Глава XVIII
Закулисные игры в кабинете
Я поглубже втиснулся в свое укрытие. Плохи дела, шептал мне в ухо голос, совсем плохи. Мало ли всяких неприятностей сваливается нам как снег на голову, но чтобы такая гнусная! Кто бы что ни говорил о Чаффнел-Холле – а последние события заметно поубавили его привлекательность в моих глазах, – по крайней мере одно обстоятельство было в его пользу: здесь вам не грозила опасность неожиданно встретиться с Дж. Уошберном Стоукером. И хотя я весь растекся в нечто бесформенное и дрожащее, как желе, его возмутительное, ничем не оправданное, как я считал, вторжение вызвало у меня праведный гнев.
Судите сами: человек позволил себе распоясаться в одном из старинных замков Англии, оскорбил его обитателей, бросил всем в лицо, что ноги его никогда здесь не будет, и чуть ли не на следующий день заявляется, как будто это постоялый двор и на половичке перед дверью написано: «Добро пожаловать!» Неслыханная наглость! Я весь кипел.

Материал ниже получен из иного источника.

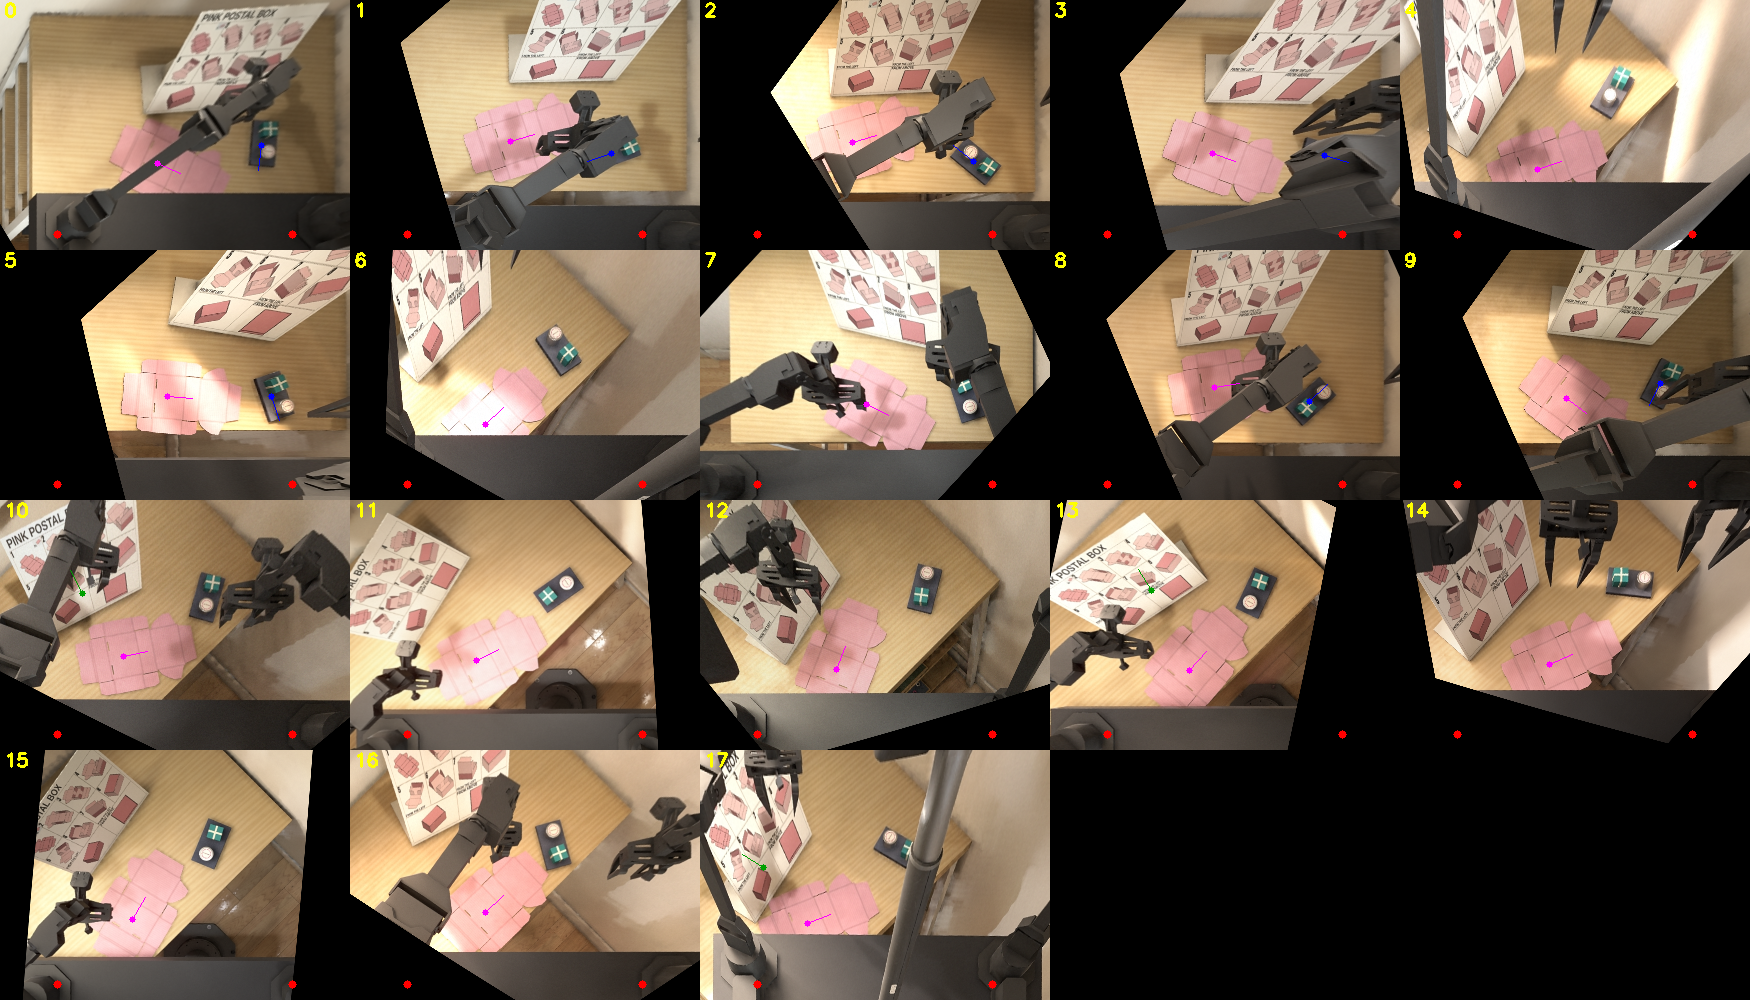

Однако ж любопытно, как выкрутится из положения Дживс. Эта хитрая бестия Стоукер, уж конечно, давно сообразил, что план моего побега созрел в голове Дживса, и есть основания опасаться, что он может сделать попытку вышибить содержимое этой головы на каминный коврик. Когда он заговорил, его голос недвусмысленно показал, что он и в самом деле взлелеял подобный замысел. Голос был резкий и грубый и произнес он для начала всего лишь «Ага!», однако человек, пришедший с серьезными намерениями, может вложить в «Ага!» очень большой смысл.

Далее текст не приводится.